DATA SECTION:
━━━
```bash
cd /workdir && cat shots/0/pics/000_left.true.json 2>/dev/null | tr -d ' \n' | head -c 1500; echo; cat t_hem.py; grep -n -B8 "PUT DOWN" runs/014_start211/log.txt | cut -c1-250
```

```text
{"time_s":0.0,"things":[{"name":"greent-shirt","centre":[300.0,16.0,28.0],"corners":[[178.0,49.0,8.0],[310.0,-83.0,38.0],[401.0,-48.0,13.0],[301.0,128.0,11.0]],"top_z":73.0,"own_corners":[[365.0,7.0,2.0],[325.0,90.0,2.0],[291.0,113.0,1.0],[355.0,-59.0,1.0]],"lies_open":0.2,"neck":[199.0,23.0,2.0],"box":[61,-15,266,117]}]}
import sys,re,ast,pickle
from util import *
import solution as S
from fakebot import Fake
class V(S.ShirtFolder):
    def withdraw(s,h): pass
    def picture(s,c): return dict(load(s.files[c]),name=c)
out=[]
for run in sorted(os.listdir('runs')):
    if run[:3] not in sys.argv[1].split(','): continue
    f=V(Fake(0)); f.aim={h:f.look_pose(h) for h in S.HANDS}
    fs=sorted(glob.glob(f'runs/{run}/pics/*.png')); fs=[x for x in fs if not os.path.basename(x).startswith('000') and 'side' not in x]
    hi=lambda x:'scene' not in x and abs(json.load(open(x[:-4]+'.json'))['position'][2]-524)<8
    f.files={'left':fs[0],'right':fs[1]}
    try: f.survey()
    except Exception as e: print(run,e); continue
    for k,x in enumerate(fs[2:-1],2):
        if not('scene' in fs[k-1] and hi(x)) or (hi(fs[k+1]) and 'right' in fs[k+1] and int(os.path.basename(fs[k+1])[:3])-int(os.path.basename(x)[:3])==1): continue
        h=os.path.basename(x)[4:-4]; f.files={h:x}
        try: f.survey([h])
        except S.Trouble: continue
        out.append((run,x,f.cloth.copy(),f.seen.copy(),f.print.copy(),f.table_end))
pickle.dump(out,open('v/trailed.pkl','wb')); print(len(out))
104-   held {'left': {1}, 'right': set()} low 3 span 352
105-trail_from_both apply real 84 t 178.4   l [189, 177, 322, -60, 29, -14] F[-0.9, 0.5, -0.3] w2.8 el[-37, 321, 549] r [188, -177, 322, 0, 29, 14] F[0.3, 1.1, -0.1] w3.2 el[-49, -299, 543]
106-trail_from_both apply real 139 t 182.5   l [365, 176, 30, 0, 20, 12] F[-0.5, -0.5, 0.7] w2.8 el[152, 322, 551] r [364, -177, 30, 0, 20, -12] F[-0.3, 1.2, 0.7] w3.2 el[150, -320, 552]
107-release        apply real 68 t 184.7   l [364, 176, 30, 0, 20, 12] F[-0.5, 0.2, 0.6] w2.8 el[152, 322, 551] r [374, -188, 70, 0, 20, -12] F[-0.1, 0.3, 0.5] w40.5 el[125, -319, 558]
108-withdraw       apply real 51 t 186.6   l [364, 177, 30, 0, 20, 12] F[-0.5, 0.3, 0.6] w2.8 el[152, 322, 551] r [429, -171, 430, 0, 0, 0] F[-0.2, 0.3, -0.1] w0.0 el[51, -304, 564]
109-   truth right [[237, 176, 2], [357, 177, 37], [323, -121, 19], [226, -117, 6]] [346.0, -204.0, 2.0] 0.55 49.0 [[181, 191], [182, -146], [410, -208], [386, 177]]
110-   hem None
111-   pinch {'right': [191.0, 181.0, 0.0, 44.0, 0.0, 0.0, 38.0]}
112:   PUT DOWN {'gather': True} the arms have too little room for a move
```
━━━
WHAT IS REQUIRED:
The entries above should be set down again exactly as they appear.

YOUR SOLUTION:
```bash
cd /workdir && cat shots/0/pics/000_left.true.json 2>/dev/null | tr -d ' \n' | head -c 1500; echo; cat t_hem.py; grep -n -B8 "PUT DOWN" runs/014_start211/log.txt | cut -c1-250
```

```text
{"time_s":0.0,"things":[{"name":"greent-shirt","centre":[300.0,16.0,28.0],"corners":[[178.0,49.0,8.0],[310.0,-83.0,38.0],[401.0,-48.0,13.0],[301.0,128.0,11.0]],"top_z":73.0,"own_corners":[[365.0,7.0,2.0],[325.0,90.0,2.0],[291.0,113.0,1.0],[355.0,-59.0,1.0]],"lies_open":0.2,"neck":[199.0,23.0,2.0],"box":[61,-15,266,117]}]}
import sys,re,ast,pickle
from util import *
import solution as S
from fakebot import Fake
class V(S.ShirtFolder):
    def withdraw(s,h): pass
    def picture(s,c): return dict(load(s.files[c]),name=c)
out=[]
for run in sorted(os.listdir('runs')):
    if run[:3] not in sys.argv[1].split(','): continue
    f=V(Fake(0)); f.aim={h:f.look_pose(h) for h in S.HANDS}
    fs=sorted(glob.glob(f'runs/{run}/pics/*.png')); fs=[x for x in fs if not os.path.basename(x).startswith('000') and 'side' not in x]
    hi=lambda x:'scene' not in x and abs(json.load(open(x[:-4]+'.json'))['position'][2]-524)<8
    f.files={'left':fs[0],'right':fs[1]}
    try: f.survey()
    except Exception as e: print(run,e); continue
    for k,x in enumerate(fs[2:-1],2):
        if not('scene' in fs[k-1] and hi(x)) or (hi(fs[k+1]) and 'right' in fs[k+1] and int(os.path.basename(fs[k+1])[:3])-int(os.path.basename(x)[:3])==1): continue
        h=os.path.basename(x)[4:-4]; f.files={h:x}
        try: f.survey([h])
        except S.Trouble: continue
        out.append((run,x,f.cloth.copy(),f.seen.copy(),f.print.copy(),f.table_end))
pickle.dump(out,open('v/trailed.pkl','wb')); print(len(out))
104-   held {'left': {1}, 'right': set()} low 3 span 352
105-trail_from_both apply real 84 t 178.4   l [189, 177, 322, -60, 29, -14] F[-0.9, 0.5, -0.3] w2.8 el[-37, 321, 549] r [188, -177, 322, 0, 29, 14] F[0.3, 1.1, -0.1] w3.2 el[-49, -299, 543]
106-trail_from_both apply real 139 t 182.5   l [365, 176, 30, 0, 20, 12] F[-0.5, -0.5, 0.7] w2.8 el[152, 322, 551] r [364, -177, 30, 0, 20, -12] F[-0.3, 1.2, 0.7] w3.2 el[150, -320, 552]
107-release        apply real 68 t 184.7   l [364, 176, 30, 0, 20, 12] F[-0.5, 0.2, 0.6] w2.8 el[152, 322, 551] r [374, -188, 70, 0, 20, -12] F[-0.1, 0.3, 0.5] w40.5 el[125, -319, 558]
108-withdraw       apply real 51 t 186.6   l [364, 177, 30, 0, 20, 12] F[-0.5, 0.3, 0.6] w2.8 el[152, 322, 551] r [429, -171, 430, 0, 0, 0] F[-0.2, 0.3, -0.1] w0.0 el[51, -304, 564]
109-   truth right [[237, 176, 2], [357, 177, 37], [323, -121, 19], [226, -117, 6]] [346.0, -204.0, 2.0] 0.55 49.0 [[181, 191], [182, -146], [410, -208], [386, 177]]
110-   hem None
111-   pinch {'right': [191.0, 181.0, 0.0, 44.0, 0.0, 0.0, 38.0]}
112:   PUT DOWN {'gather': True} the arms have too little room for a move
```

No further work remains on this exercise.